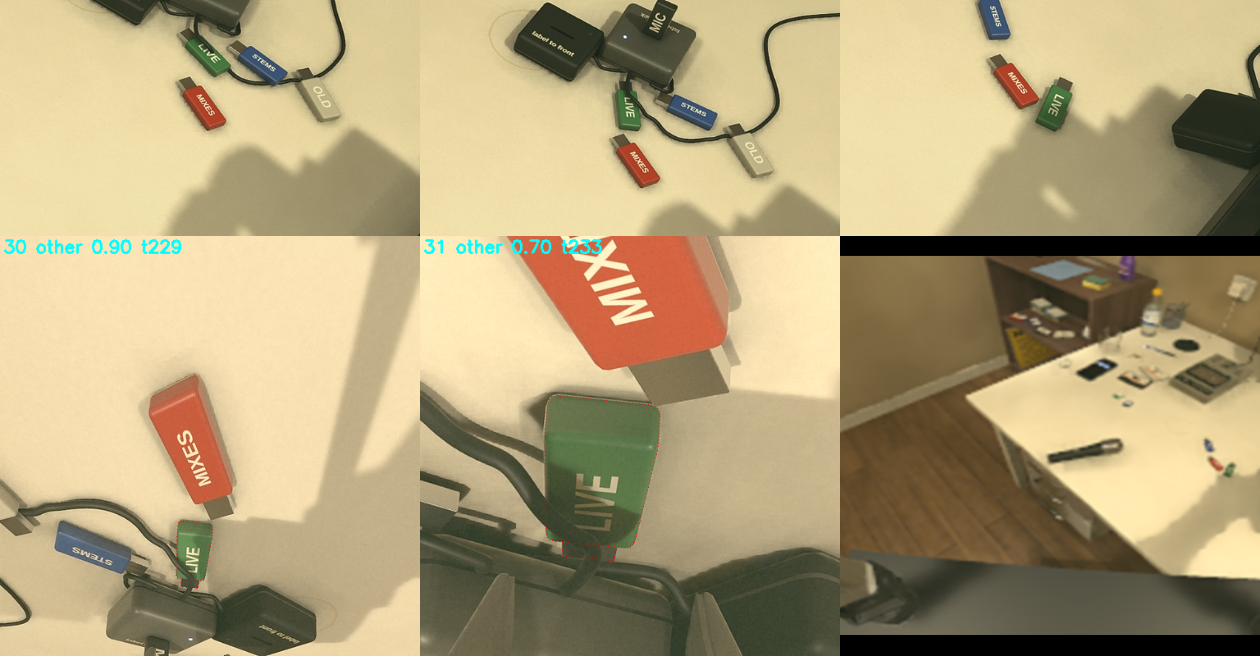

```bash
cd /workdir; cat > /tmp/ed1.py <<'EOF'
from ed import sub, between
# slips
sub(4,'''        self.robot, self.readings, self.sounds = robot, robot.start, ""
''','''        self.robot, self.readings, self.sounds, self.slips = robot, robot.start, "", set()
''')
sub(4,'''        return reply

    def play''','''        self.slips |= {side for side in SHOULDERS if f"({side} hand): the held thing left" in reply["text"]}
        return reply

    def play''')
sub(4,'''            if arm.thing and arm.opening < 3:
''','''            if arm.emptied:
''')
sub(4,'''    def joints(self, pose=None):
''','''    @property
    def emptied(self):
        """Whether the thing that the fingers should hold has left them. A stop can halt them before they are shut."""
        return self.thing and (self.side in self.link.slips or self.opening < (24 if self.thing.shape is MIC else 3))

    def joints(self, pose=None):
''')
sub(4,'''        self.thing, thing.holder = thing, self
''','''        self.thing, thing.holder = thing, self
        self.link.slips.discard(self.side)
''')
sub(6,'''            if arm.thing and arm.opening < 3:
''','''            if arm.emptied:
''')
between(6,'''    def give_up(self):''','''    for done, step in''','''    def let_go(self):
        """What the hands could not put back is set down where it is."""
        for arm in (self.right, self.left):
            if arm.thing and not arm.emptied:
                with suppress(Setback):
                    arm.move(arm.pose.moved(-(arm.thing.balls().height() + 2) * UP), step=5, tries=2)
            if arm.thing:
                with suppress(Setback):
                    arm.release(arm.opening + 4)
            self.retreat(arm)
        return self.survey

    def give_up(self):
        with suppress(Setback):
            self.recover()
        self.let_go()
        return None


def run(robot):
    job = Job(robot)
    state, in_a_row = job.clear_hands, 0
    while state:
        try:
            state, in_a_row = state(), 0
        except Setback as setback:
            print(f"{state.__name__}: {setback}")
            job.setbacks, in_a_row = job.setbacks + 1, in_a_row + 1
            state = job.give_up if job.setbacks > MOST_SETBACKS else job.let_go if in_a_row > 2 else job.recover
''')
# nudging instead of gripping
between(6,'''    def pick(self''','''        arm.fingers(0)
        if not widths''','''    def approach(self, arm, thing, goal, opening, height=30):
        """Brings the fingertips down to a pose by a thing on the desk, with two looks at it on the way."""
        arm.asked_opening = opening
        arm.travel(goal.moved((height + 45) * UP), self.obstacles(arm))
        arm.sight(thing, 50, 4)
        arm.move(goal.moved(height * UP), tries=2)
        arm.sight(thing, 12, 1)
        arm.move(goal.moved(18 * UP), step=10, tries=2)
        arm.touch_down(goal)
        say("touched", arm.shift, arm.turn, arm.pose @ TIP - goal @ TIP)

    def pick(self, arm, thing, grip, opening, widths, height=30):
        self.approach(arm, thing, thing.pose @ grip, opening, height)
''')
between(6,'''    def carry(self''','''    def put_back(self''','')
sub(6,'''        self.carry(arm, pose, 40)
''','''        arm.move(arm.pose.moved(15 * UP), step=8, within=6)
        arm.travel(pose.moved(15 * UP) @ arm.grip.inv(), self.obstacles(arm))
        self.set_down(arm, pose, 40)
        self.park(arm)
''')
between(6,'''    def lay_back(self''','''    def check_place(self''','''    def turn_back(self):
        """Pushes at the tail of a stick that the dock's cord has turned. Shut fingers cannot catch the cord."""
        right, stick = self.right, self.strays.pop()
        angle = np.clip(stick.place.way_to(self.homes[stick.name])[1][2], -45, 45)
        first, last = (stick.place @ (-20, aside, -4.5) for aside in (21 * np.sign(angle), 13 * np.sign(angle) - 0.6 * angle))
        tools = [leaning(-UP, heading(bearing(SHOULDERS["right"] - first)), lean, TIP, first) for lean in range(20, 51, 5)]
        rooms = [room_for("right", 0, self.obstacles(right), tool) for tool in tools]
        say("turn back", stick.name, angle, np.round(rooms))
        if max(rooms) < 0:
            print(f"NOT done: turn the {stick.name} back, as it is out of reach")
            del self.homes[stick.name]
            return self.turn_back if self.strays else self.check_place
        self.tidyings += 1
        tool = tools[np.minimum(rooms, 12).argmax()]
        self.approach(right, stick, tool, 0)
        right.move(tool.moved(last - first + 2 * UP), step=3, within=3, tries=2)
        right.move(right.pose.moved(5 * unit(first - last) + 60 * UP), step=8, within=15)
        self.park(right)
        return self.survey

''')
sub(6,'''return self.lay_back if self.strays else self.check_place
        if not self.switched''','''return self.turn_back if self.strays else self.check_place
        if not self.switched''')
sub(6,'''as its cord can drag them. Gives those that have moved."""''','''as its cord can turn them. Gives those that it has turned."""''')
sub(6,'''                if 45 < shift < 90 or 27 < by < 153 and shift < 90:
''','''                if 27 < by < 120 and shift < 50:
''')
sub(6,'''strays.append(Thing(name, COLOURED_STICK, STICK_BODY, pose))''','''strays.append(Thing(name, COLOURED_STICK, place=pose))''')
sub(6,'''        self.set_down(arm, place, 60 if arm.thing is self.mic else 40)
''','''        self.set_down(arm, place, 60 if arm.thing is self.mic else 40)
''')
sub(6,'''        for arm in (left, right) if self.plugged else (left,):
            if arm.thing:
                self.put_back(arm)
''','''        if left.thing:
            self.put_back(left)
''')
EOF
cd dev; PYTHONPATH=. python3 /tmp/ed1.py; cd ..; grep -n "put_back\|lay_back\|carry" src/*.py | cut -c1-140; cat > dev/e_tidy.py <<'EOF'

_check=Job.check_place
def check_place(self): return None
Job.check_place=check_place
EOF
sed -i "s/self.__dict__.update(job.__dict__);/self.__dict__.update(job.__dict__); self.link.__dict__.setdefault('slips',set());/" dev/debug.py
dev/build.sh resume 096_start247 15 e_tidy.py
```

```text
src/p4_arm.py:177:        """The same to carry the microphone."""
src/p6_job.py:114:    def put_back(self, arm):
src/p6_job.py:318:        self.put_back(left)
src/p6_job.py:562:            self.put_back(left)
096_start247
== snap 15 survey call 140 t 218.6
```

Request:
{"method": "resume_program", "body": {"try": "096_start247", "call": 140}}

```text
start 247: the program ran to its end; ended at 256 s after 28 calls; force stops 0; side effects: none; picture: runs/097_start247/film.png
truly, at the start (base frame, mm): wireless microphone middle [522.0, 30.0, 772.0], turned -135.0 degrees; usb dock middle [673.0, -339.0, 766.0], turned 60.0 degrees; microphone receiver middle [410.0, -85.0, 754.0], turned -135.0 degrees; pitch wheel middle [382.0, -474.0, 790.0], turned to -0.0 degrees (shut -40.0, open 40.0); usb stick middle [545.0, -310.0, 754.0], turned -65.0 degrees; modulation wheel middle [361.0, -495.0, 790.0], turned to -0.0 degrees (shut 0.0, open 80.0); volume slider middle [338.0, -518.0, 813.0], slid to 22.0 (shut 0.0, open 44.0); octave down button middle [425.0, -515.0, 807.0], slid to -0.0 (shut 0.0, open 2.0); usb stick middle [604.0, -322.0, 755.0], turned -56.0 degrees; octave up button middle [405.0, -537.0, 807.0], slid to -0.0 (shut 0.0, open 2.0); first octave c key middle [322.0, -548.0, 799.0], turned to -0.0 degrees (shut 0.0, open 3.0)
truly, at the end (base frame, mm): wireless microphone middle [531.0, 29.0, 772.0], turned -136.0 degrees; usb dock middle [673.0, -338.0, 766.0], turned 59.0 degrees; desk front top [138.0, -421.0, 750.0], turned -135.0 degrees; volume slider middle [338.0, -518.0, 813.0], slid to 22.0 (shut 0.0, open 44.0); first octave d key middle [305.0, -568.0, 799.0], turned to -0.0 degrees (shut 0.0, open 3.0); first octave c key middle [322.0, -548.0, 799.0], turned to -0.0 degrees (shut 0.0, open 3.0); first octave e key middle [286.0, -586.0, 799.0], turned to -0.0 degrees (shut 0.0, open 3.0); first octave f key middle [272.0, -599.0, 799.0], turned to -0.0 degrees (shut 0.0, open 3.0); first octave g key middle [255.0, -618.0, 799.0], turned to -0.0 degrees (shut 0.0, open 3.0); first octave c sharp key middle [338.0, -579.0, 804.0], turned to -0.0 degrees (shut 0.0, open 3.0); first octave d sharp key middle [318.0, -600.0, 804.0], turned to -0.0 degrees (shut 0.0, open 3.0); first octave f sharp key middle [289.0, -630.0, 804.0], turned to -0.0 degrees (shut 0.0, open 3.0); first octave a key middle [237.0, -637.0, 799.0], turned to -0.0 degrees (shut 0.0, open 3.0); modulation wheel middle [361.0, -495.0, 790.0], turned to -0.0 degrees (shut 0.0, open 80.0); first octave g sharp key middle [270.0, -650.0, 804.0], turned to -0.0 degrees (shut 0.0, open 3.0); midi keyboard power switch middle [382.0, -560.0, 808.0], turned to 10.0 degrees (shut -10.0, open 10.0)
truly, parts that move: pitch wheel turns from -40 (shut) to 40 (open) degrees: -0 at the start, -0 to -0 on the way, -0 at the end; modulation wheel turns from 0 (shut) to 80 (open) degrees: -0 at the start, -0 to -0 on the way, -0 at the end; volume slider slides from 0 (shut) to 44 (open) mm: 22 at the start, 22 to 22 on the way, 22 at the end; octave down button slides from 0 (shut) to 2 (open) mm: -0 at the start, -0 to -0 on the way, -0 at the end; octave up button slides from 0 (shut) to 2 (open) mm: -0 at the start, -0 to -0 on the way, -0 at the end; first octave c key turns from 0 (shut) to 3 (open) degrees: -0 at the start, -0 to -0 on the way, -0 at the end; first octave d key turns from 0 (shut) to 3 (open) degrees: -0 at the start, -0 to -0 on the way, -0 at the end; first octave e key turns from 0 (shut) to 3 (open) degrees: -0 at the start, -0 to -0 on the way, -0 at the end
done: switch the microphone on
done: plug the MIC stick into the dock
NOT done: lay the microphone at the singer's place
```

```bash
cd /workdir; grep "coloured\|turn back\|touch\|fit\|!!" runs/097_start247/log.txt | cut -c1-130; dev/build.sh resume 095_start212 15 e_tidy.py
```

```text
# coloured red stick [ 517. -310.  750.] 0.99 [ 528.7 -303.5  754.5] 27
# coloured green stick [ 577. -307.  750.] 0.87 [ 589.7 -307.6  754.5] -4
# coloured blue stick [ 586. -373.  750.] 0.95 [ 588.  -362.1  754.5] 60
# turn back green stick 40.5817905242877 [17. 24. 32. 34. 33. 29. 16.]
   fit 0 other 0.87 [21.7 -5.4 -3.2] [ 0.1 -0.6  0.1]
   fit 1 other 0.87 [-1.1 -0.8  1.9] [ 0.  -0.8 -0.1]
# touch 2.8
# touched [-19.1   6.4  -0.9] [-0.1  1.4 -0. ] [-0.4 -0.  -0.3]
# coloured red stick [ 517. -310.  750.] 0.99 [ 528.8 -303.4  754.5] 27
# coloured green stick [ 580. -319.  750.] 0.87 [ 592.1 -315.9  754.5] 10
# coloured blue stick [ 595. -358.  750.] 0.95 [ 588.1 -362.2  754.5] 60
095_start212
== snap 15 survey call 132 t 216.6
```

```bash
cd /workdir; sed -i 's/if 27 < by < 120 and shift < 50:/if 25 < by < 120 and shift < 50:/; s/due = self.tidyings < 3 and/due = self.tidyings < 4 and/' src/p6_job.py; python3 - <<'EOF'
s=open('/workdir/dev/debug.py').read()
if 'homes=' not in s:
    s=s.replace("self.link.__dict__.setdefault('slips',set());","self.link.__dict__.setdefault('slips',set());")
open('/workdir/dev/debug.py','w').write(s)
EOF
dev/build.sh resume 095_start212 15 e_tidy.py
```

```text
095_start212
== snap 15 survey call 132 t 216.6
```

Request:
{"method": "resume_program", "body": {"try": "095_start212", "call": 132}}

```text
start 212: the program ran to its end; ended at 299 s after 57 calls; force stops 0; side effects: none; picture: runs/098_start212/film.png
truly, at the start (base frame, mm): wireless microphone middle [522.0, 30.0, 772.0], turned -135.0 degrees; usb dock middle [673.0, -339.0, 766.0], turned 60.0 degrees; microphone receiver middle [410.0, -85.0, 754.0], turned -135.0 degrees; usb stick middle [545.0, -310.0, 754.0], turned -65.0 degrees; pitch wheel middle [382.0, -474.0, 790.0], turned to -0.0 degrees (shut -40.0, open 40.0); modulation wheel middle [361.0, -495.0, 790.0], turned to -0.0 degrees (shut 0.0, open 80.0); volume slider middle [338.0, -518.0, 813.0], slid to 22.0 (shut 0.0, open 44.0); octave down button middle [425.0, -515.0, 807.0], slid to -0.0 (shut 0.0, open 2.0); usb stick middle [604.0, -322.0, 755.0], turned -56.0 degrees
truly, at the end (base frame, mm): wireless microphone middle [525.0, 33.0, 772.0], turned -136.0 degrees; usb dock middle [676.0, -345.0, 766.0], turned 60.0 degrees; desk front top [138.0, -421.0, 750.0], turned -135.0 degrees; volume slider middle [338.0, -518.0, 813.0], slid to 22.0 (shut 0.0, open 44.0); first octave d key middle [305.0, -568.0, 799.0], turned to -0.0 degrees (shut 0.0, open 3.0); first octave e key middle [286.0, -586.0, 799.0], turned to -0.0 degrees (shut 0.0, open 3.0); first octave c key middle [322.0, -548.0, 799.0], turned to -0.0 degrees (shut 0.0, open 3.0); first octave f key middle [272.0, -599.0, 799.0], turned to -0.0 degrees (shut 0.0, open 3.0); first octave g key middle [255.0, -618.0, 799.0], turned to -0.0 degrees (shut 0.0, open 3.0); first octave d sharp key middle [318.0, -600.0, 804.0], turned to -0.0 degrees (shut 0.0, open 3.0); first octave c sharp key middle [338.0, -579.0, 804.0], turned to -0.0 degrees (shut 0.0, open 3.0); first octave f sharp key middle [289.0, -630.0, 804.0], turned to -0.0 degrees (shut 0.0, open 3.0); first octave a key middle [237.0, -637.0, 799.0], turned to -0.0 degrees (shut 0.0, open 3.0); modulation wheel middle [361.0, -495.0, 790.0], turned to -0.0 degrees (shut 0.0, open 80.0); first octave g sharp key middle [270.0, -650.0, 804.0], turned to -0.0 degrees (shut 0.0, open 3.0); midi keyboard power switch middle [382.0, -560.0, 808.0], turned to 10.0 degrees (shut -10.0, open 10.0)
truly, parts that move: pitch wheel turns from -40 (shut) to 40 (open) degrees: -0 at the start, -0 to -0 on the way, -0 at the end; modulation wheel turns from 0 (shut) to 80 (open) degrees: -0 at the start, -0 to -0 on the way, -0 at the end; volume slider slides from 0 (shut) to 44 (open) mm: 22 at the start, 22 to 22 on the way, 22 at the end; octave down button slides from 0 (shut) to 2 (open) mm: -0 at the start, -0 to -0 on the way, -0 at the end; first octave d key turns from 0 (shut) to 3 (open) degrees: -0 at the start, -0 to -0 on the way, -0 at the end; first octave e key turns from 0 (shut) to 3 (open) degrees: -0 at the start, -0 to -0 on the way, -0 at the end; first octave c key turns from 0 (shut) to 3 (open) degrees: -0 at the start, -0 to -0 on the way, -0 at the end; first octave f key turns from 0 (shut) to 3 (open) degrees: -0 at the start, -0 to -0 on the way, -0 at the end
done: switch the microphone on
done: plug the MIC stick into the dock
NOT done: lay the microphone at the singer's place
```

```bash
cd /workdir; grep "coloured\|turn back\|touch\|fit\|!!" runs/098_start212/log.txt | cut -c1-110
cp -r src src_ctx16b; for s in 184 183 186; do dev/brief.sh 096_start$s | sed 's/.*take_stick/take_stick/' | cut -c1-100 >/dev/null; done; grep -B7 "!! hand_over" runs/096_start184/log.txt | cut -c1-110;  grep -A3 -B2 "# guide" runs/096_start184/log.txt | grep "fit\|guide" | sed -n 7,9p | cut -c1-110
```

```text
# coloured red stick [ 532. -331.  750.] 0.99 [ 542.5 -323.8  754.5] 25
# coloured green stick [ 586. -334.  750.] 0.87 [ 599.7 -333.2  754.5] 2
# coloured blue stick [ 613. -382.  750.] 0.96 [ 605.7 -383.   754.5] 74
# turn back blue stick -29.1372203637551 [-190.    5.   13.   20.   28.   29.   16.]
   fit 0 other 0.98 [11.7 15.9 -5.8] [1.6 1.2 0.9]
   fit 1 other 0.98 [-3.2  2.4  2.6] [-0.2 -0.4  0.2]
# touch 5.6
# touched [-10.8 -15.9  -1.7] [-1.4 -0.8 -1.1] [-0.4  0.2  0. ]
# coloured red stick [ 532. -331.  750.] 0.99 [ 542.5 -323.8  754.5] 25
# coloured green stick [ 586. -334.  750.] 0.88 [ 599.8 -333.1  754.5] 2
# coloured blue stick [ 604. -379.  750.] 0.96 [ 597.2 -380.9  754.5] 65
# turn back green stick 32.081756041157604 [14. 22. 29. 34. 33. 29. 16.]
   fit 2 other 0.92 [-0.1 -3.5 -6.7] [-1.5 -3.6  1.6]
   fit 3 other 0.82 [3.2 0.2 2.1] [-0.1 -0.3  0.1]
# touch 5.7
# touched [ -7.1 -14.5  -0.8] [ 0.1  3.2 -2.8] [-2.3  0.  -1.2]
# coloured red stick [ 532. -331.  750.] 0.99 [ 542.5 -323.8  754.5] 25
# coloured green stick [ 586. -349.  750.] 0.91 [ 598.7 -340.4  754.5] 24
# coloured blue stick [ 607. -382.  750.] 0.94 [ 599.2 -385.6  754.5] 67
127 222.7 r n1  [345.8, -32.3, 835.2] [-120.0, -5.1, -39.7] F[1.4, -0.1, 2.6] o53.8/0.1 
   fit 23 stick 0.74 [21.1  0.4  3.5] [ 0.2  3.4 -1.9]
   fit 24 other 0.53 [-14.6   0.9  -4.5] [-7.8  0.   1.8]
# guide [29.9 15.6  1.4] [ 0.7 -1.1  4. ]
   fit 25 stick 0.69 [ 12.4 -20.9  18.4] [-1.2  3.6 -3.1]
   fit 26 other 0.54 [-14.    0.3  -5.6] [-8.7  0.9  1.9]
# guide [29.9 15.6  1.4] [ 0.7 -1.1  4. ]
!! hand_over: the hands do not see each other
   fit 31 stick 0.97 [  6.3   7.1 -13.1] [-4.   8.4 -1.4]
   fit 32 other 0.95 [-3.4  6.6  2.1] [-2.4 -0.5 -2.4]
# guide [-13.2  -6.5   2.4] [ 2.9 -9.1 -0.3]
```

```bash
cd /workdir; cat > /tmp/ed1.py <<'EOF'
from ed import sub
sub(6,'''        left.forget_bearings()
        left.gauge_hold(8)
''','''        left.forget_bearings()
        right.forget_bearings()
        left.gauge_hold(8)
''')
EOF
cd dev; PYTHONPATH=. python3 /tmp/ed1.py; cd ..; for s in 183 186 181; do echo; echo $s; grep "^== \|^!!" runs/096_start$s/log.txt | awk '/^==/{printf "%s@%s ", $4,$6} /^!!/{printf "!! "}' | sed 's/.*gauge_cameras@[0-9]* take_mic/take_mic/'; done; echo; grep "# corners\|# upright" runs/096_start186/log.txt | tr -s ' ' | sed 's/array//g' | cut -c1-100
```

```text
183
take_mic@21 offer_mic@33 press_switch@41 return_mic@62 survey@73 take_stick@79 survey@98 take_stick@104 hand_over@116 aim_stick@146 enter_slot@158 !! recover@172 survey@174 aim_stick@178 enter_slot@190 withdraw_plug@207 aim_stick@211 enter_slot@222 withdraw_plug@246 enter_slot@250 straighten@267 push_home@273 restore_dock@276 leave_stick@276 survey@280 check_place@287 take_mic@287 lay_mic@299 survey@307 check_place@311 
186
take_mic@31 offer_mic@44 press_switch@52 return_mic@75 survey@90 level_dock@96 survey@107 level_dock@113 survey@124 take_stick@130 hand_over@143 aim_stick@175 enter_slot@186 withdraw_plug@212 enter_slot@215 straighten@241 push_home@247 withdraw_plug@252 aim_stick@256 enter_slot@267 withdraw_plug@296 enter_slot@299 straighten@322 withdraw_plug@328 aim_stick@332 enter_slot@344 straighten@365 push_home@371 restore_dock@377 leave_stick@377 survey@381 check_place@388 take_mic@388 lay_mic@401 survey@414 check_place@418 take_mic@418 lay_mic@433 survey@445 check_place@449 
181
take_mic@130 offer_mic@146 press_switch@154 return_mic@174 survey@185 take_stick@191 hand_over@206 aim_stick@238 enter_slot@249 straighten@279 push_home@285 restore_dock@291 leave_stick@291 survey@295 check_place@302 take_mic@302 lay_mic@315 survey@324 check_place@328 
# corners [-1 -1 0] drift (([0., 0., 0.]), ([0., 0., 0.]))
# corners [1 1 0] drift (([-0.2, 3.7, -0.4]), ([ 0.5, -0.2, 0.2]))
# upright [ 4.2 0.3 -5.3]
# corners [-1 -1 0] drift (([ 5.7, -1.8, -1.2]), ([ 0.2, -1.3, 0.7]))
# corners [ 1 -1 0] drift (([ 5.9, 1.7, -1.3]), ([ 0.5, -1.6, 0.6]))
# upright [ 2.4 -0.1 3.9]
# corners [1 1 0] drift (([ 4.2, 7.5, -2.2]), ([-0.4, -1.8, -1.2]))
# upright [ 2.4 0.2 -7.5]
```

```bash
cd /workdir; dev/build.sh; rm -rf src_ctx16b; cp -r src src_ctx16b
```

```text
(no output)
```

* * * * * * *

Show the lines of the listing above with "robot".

sub(4,'''        self.robot, self.readings, self.sounds = robot, robot.start, ""
''','''        self.robot, self.readings, self.sounds, self.slips = robot, robot.start, "", set()
def run(robot):
    job = Job(robot)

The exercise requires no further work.